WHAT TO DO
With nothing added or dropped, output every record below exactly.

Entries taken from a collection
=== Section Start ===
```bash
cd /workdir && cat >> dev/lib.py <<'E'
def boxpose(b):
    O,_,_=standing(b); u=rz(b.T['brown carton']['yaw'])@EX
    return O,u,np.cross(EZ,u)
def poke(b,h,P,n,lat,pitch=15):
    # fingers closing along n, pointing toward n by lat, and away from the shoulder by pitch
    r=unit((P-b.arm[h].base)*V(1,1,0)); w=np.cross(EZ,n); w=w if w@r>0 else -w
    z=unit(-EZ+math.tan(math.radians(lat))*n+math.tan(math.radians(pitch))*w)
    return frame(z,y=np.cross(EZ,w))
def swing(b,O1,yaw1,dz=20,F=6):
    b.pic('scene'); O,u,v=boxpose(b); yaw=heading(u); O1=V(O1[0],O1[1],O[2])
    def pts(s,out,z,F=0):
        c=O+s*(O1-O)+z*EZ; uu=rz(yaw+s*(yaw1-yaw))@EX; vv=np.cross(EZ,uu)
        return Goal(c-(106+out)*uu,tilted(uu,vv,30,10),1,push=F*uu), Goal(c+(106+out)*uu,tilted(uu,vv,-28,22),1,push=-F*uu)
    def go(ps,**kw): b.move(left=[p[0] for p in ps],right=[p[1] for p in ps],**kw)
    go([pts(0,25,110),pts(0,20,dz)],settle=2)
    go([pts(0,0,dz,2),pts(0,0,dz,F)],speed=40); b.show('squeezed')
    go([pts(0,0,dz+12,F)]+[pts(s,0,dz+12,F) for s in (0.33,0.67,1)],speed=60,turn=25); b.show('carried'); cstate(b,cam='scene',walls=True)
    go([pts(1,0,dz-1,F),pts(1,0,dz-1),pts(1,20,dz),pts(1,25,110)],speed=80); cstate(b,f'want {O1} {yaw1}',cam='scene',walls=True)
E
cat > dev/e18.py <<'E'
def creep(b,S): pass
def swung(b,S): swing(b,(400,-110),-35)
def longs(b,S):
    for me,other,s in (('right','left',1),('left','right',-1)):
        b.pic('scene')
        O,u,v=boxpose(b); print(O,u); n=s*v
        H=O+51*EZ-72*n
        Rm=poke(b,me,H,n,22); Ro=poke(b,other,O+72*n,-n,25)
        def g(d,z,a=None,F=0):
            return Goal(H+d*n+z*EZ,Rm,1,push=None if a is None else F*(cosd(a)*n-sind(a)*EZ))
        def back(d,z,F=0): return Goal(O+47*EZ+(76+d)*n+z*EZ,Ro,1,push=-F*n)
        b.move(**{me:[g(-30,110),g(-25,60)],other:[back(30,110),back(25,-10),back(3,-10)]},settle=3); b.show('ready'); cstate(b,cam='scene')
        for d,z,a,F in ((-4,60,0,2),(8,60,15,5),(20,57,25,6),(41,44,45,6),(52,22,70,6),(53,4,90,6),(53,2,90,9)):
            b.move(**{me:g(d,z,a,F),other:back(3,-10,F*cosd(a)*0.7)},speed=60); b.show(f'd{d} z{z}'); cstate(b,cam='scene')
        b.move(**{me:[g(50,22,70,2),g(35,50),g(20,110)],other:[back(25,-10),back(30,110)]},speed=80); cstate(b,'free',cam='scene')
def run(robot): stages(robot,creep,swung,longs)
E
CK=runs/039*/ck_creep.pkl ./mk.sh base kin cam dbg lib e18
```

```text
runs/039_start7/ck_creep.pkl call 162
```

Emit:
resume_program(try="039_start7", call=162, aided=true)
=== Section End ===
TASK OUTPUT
```bash
cd /workdir && cat >> dev/lib.py <<'E'
def boxpose(b):
    O,_,_=standing(b); u=rz(b.T['brown carton']['yaw'])@EX
    return O,u,np.cross(EZ,u)
def poke(b,h,P,n,lat,pitch=15):
    # fingers closing along n, pointing toward n by lat, and away from the shoulder by pitch
    r=unit((P-b.arm[h].base)*V(1,1,0)); w=np.cross(EZ,n); w=w if w@r>0 else -w
    z=unit(-EZ+math.tan(math.radians(lat))*n+math.tan(math.radians(pitch))*w)
    return frame(z,y=np.cross(EZ,w))
def swing(b,O1,yaw1,dz=20,F=6):
    b.pic('scene'); O,u,v=boxpose(b); yaw=heading(u); O1=V(O1[0],O1[1],O[2])
    def pts(s,out,z,F=0):
        c=O+s*(O1-O)+z*EZ; uu=rz(yaw+s*(yaw1-yaw))@EX; vv=np.cross(EZ,uu)
        return Goal(c-(106+out)*uu,tilted(uu,vv,30,10),1,push=F*uu), Goal(c+(106+out)*uu,tilted(uu,vv,-28,22),1,push=-F*uu)
    def go(ps,**kw): b.move(left=[p[0] for p in ps],right=[p[1] for p in ps],**kw)
    go([pts(0,25,110),pts(0,20,dz)],settle=2)
    go([pts(0,0,dz,2),pts(0,0,dz,F)],speed=40); b.show('squeezed')
    go([pts(0,0,dz+12,F)]+[pts(s,0,dz+12,F) for s in (0.33,0.67,1)],speed=60,turn=25); b.show('carried'); cstate(b,cam='scene',walls=True)
    go([pts(1,0,dz-1,F),pts(1,0,dz-1),pts(1,20,dz),pts(1,25,110)],speed=80); cstate(b,f'want {O1} {yaw1}',cam='scene',walls=True)
E
cat > dev/e18.py <<'E'
def creep(b,S): pass
def swung(b,S): swing(b,(400,-110),-35)
def longs(b,S):
    for me,other,s in (('right','left',1),('left','right',-1)):
        b.pic('scene')
        O,u,v=boxpose(b); print(O,u); n=s*v
        H=O+51*EZ-72*n
        Rm=poke(b,me,H,n,22); Ro=poke(b,other,O+72*n,-n,25)
        def g(d,z,a=None,F=0):
            return Goal(H+d*n+z*EZ,Rm,1,push=None if a is None else F*(cosd(a)*n-sind(a)*EZ))
        def back(d,z,F=0): return Goal(O+47*EZ+(76+d)*n+z*EZ,Ro,1,push=-F*n)
        b.move(**{me:[g(-30,110),g(-25,60)],other:[back(30,110),back(25,-10),back(3,-10)]},settle=3); b.show('ready'); cstate(b,cam='scene')
        for d,z,a,F in ((-4,60,0,2),(8,60,15,5),(20,57,25,6),(41,44,45,6),(52,22,70,6),(53,4,90,6),(53,2,90,9)):
            b.move(**{me:g(d,z,a,F),other:back(3,-10,F*cosd(a)*0.7)},speed=60); b.show(f'd{d} z{z}'); cstate(b,cam='scene')
        b.move(**{me:[g(50,22,70,2),g(35,50),g(20,110)],other:[back(25,-10),back(30,110)]},speed=80); cstate(b,'free',cam='scene')
def run(robot): stages(robot,creep,swung,longs)
E
CK=runs/039*/ck_creep.pkl ./mk.sh base kin cam dbg lib e18
```

```text
runs/039_start7/ck_creep.pkl call 162
```

Emit:
resume_program(try="039_start7", call=162, aided=true)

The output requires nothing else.